Поскальзывающиеся мимо прохожие сильно удивлялись ртом: «Что ж за православие такое русское, и в честь какого праздника?». Покачивая державным подбородком и очень невозможной буржуазной шапкой из пушнины, подошел совсем чуть-чуть пьяный и противный старикан из номенклатуры. Всплеснув верхними руками, он спросил: «Это ж чьих вы будете?». Пара добрых и крупных граждан было прониклась общенациональным сочувствием. Но потом возобладал дух гражданского самосознания. И они ушли, дивясь: «Надо же, ведь даже и совсем не активисты, и не Тимур с евонной командой и прочими комсомольцами».

А свечки, несмотря на ледяной ветер, продолжали гореть.
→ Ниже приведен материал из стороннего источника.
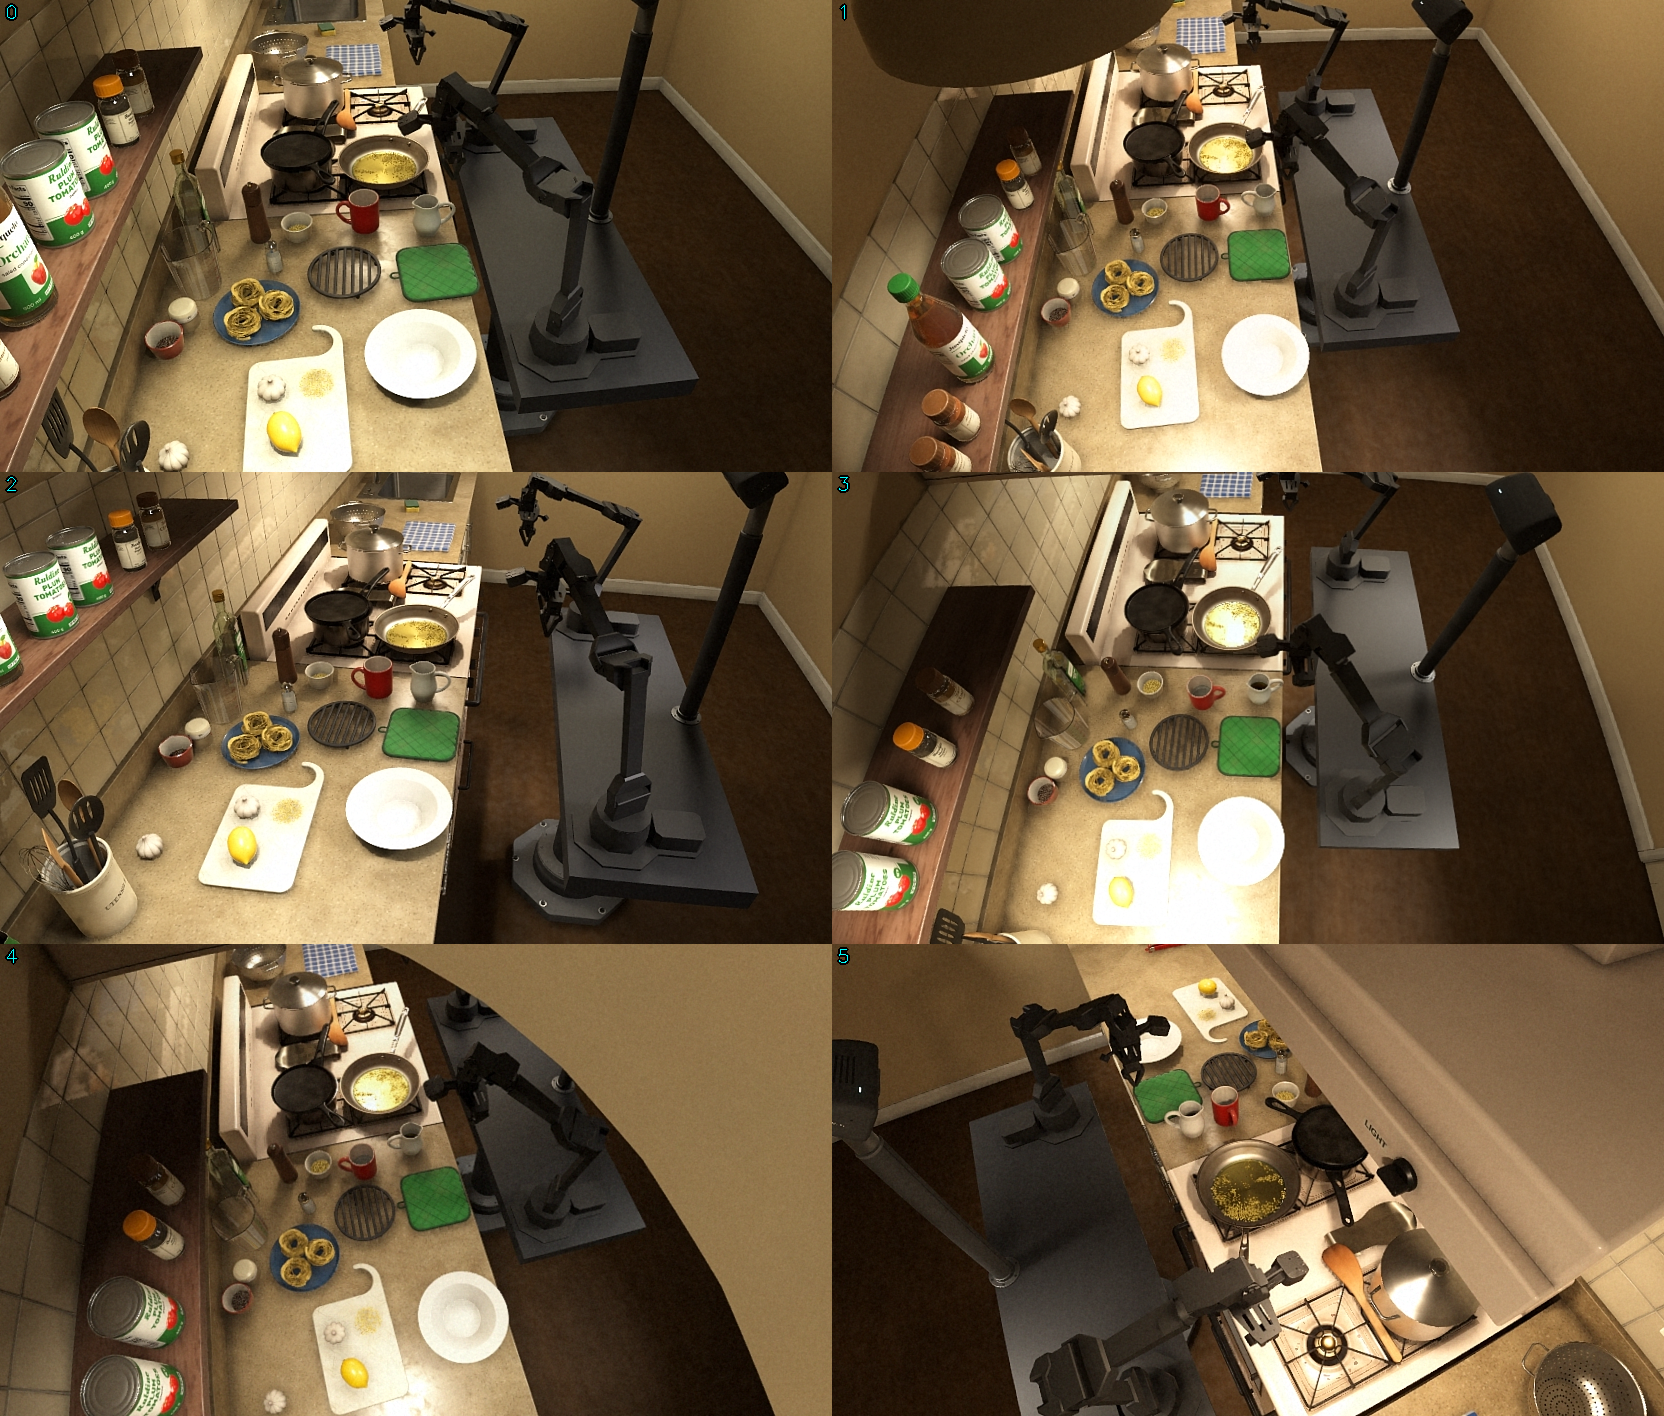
Бормотухин с товарищем двинулись, наконец, по персональным делам. Неподалеку от безразличного и окаменелого Ульянова их заново окружили мужественные сотрудники всероссийского порядка в количестве около восьми штук. И начали блюсти. К Бормотухину беспардонно лезли в карманы, нюхали и ковыряли заскорузлыми пальцами свечки в алюминиевых поддончиках, заинтересованно заглядывали в зрачки и спортивную сумку, в которой лежала футбольная форма. Один из доблестных милиционерских работников очень так даже ехидно спросил: «А не футбольные ли вы фанаты или там хулиганье какое пьющее?».
- Я слушаю афронегритянскую музыку в стиле реп, — предусмотрительно ответил товарищ Бормотухина.
Поглодав еще минут пять нервные органы и военный билет Бормотухина, околоточные «сделали ручкой» и «под козырек». И честь, разумеется, отдали.
Буквально метров через десять, когда Бормотухин попрощался с товарищем и совсем уж настроился на вечернюю тренировку в футбольном стиле, его настойчиво пригласили в отечественную машину с чорными стеклами. Там трое вполне себе штатских, интеллигентных, но немножко свирепого вида людей с приятным запахом и загадочными удостоверениями задавали ему нервические вопросы – учитесь ли вы что ли, имеете ли партийную принадлежность, почему вы поджигаете свечи из народного магазина Ikea на морозе и по какой линии осуществляли нынешнюю акцию? Наконец, неудобно раскланявшись в тесном авто, они отпустили Бормотухина, напутственно пригрозив пальцами и бровями.

После вечерней тренировки Бормотухин выпил грамм 250 водки в честь дня святой Татьяны, рассказал спортивным коллегам пару анекдотов во славу МГУ, Ломоносова и факультета типа мехмат, а потом удрученно вспомнил в мозгу еврейского лирика Бродского, подергал волосы, растущие из головы и процитировал внутри себя: «Чем больше перемен, тем больше все по-прежнему».